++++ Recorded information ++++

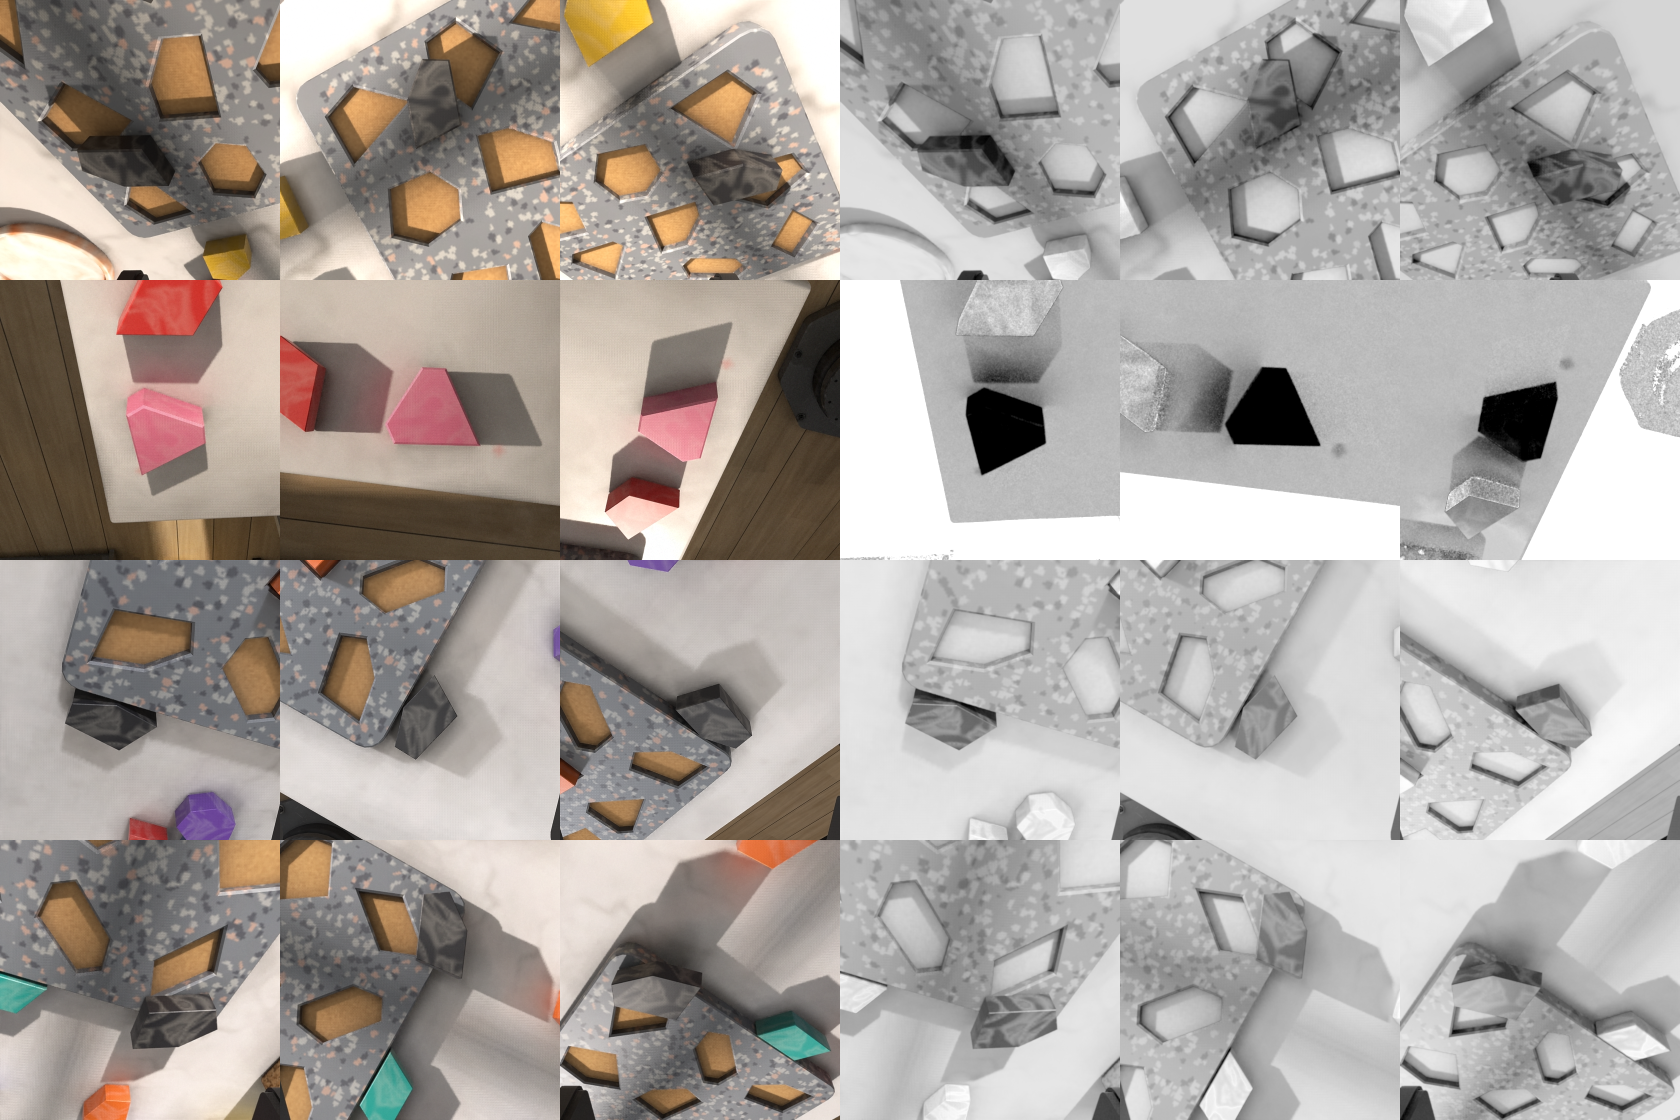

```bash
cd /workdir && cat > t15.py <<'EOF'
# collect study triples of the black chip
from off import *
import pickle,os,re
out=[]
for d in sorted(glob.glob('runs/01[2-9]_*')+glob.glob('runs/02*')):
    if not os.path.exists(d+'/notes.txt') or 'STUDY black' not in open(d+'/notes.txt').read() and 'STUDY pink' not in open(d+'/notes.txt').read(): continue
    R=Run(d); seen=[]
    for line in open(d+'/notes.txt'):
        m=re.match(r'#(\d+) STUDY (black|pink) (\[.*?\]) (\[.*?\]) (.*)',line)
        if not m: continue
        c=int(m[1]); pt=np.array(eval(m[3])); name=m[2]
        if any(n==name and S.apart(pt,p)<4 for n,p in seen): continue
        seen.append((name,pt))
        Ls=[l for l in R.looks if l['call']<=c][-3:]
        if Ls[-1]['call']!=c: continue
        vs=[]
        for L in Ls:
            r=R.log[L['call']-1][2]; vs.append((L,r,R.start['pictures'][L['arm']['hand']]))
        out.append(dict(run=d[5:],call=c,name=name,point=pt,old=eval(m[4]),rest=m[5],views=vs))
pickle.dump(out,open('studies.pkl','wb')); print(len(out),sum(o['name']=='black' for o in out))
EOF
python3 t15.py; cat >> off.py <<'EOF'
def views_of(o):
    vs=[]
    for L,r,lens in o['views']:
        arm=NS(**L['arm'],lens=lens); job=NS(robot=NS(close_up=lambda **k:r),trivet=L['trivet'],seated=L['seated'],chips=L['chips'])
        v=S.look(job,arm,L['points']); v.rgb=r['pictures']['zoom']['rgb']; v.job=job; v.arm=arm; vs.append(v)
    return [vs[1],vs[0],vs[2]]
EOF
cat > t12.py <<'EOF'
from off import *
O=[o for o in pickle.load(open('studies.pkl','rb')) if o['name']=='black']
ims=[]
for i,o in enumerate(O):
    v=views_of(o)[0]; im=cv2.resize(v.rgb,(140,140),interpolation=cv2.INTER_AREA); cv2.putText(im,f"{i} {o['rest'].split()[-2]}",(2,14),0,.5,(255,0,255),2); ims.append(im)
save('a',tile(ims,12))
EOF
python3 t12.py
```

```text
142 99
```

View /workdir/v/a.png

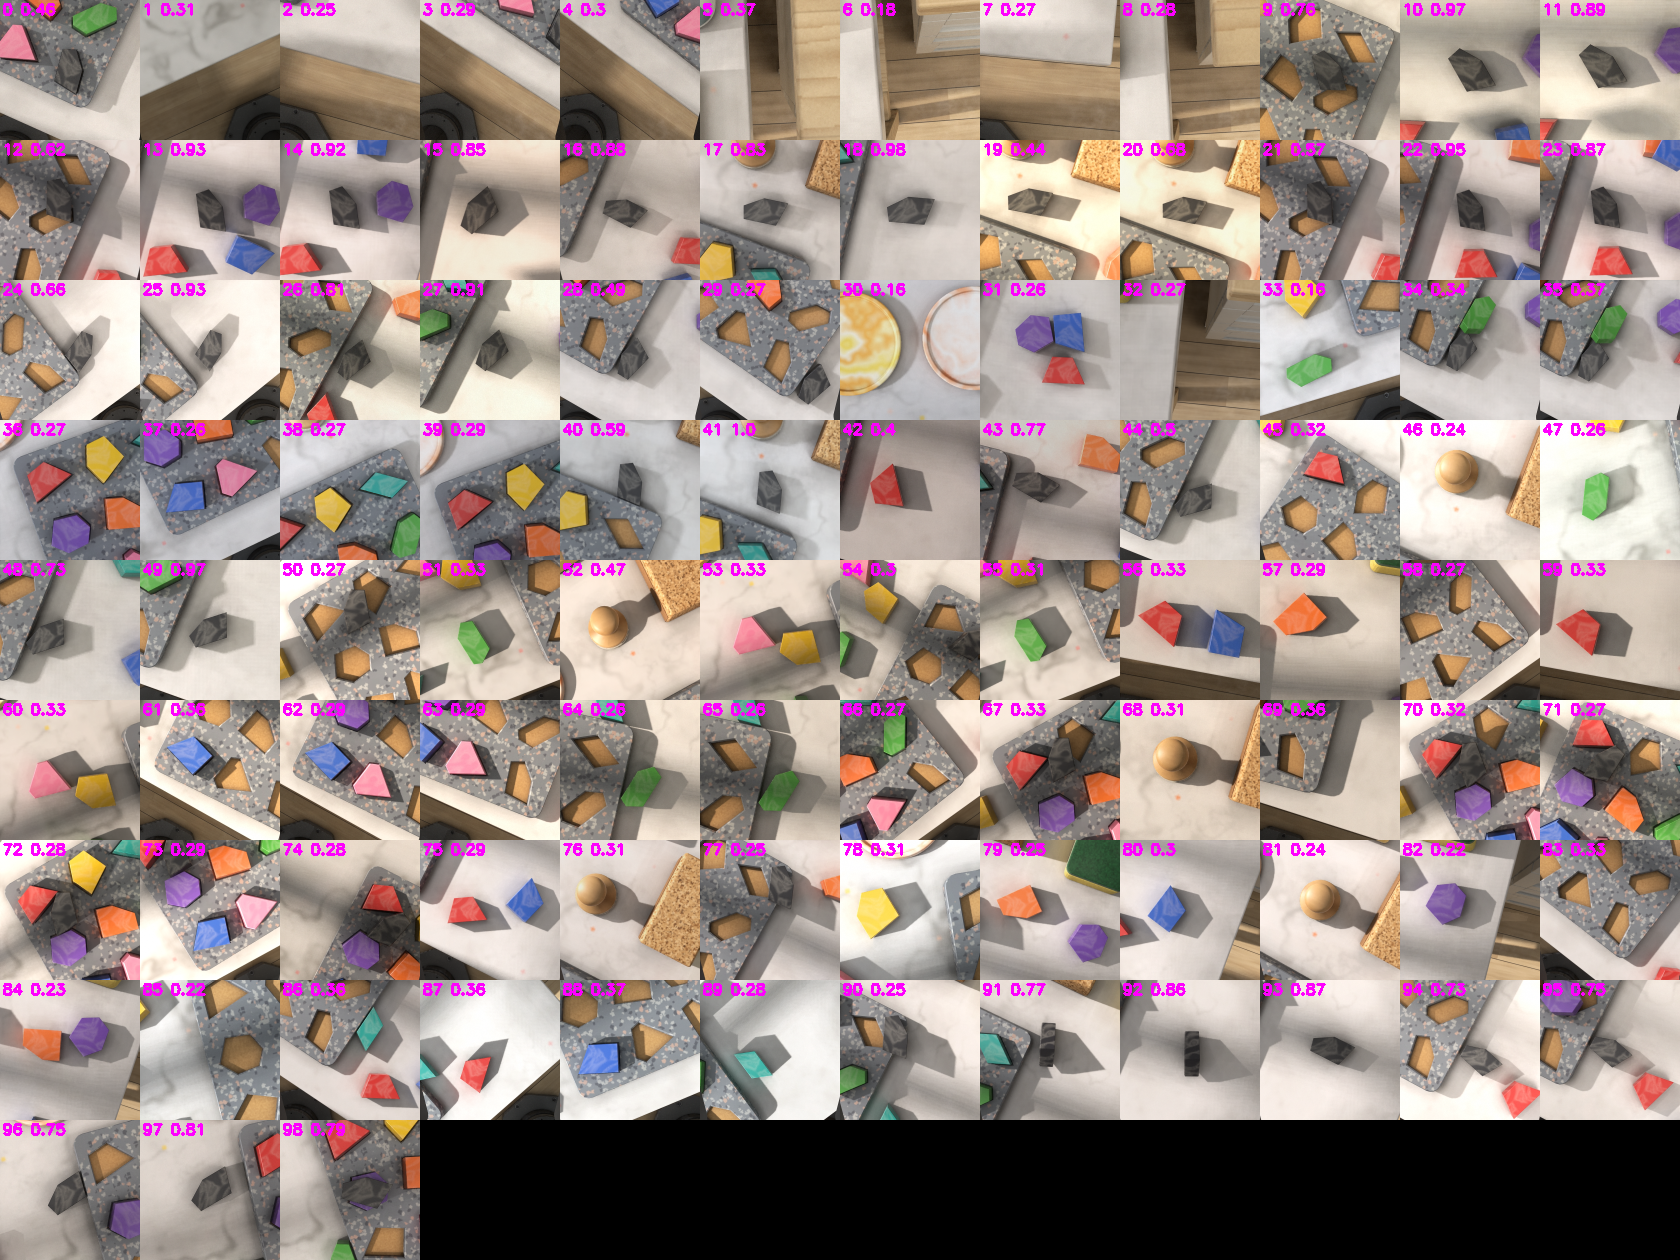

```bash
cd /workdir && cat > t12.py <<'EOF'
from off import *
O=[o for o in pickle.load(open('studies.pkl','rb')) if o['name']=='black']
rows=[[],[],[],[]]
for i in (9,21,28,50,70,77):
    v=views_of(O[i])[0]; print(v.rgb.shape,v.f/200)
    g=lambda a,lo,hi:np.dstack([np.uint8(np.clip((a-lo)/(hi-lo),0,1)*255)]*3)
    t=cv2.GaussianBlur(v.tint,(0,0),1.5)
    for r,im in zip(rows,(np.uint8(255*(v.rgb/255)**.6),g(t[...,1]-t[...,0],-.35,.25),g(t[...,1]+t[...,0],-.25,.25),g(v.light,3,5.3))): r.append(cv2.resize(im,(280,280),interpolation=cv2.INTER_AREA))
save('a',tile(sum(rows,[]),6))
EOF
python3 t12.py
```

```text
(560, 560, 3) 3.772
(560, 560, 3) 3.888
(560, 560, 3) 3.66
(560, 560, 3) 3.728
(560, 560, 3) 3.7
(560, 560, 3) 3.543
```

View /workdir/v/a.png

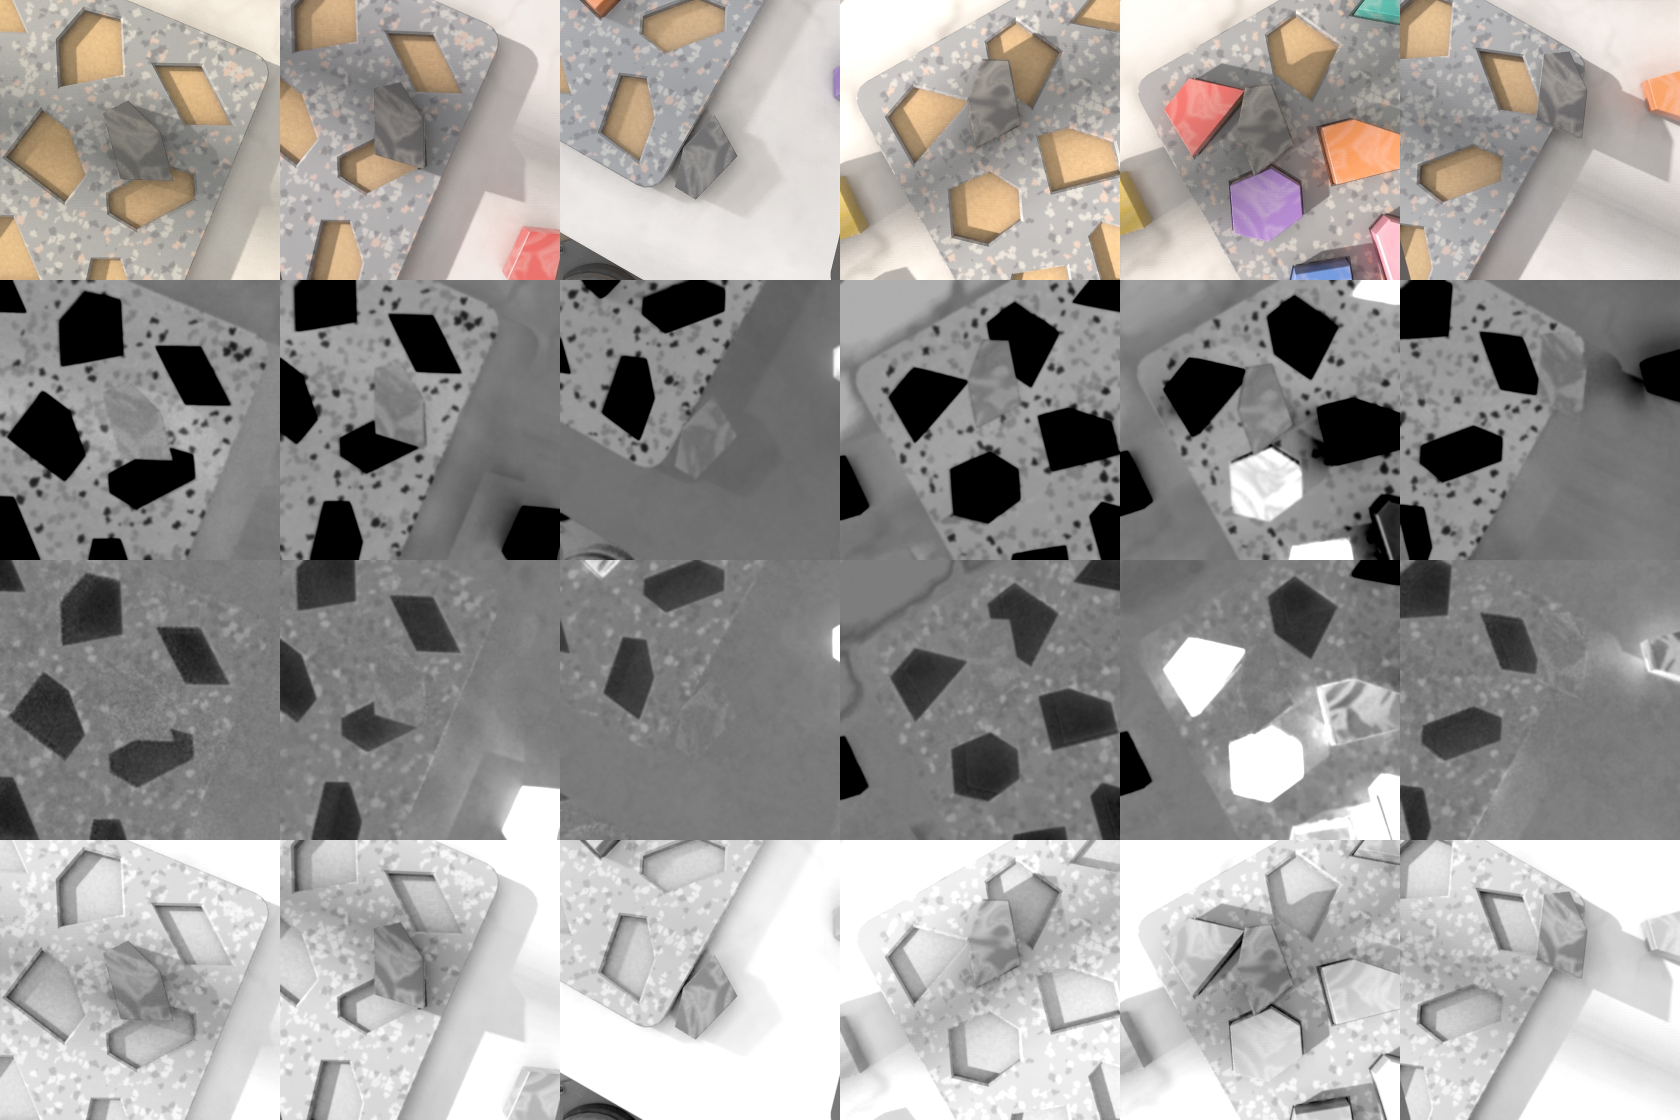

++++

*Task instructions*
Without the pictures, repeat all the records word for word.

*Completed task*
```bash
cd /workdir && cat > t15.py <<'EOF'
# collect study triples of the black chip
from off import *
import pickle,os,re
out=[]
for d in sorted(glob.glob('runs/01[2-9]_*')+glob.glob('runs/02*')):
    if not os.path.exists(d+'/notes.txt') or 'STUDY black' not in open(d+'/notes.txt').read() and 'STUDY pink' not in open(d+'/notes.txt').read(): continue
    R=Run(d); seen=[]
    for line in open(d+'/notes.txt'):
        m=re.match(r'#(\d+) STUDY (black|pink) (\[.*?\]) (\[.*?\]) (.*)',line)
        if not m: continue
        c=int(m[1]); pt=np.array(eval(m[3])); name=m[2]
        if any(n==name and S.apart(pt,p)<4 for n,p in seen): continue
        seen.append((name,pt))
        Ls=[l for l in R.looks if l['call']<=c][-3:]
        if Ls[-1]['call']!=c: continue
        vs=[]
        for L in Ls:
            r=R.log[L['call']-1][2]; vs.append((L,r,R.start['pictures'][L['arm']['hand']]))
        out.append(dict(run=d[5:],call=c,name=name,point=pt,old=eval(m[4]),rest=m[5],views=vs))
pickle.dump(out,open('studies.pkl','wb')); print(len(out),sum(o['name']=='black' for o in out))
EOF
python3 t15.py; cat >> off.py <<'EOF'
def views_of(o):
    vs=[]
    for L,r,lens in o['views']:
        arm=NS(**L['arm'],lens=lens); job=NS(robot=NS(close_up=lambda **k:r),trivet=L['trivet'],seated=L['seated'],chips=L['chips'])
        v=S.look(job,arm,L['points']); v.rgb=r['pictures']['zoom']['rgb']; v.job=job; v.arm=arm; vs.append(v)
    return [vs[1],vs[0],vs[2]]
EOF
cat > t12.py <<'EOF'
from off import *
O=[o for o in pickle.load(open('studies.pkl','rb')) if o['name']=='black']
ims=[]
for i,o in enumerate(O):
    v=views_of(o)[0]; im=cv2.resize(v.rgb,(140,140),interpolation=cv2.INTER_AREA); cv2.putText(im,f"{i} {o['rest'].split()[-2]}",(2,14),0,.5,(255,0,255),2); ims.append(im)
save('a',tile(ims,12))
EOF
python3 t12.py
```

```text
142 99
```

View /workdir/v/a.png


```bash
cd /workdir && cat > t12.py <<'EOF'
from off import *
O=[o for o in pickle.load(open('studies.pkl','rb')) if o['name']=='black']
rows=[[],[],[],[]]
for i in (9,21,28,50,70,77):
    v=views_of(O[i])[0]; print(v.rgb.shape,v.f/200)
    g=lambda a,lo,hi:np.dstack([np.uint8(np.clip((a-lo)/(hi-lo),0,1)*255)]*3)
    t=cv2.GaussianBlur(v.tint,(0,0),1.5)
    for r,im in zip(rows,(np.uint8(255*(v.rgb/255)**.6),g(t[...,1]-t[...,0],-.35,.25),g(t[...,1]+t[...,0],-.25,.25),g(v.light,3,5.3))): r.append(cv2.resize(im,(280,280),interpolation=cv2.INTER_AREA))
save('a',tile(sum(rows,[]),6))
EOF
python3 t12.py
```

```text
(560, 560, 3) 3.772
(560, 560, 3) 3.888
(560, 560, 3) 3.66
(560, 560, 3) 3.728
(560, 560, 3) 3.7
(560, 560, 3) 3.543
```

View /workdir/v/a.png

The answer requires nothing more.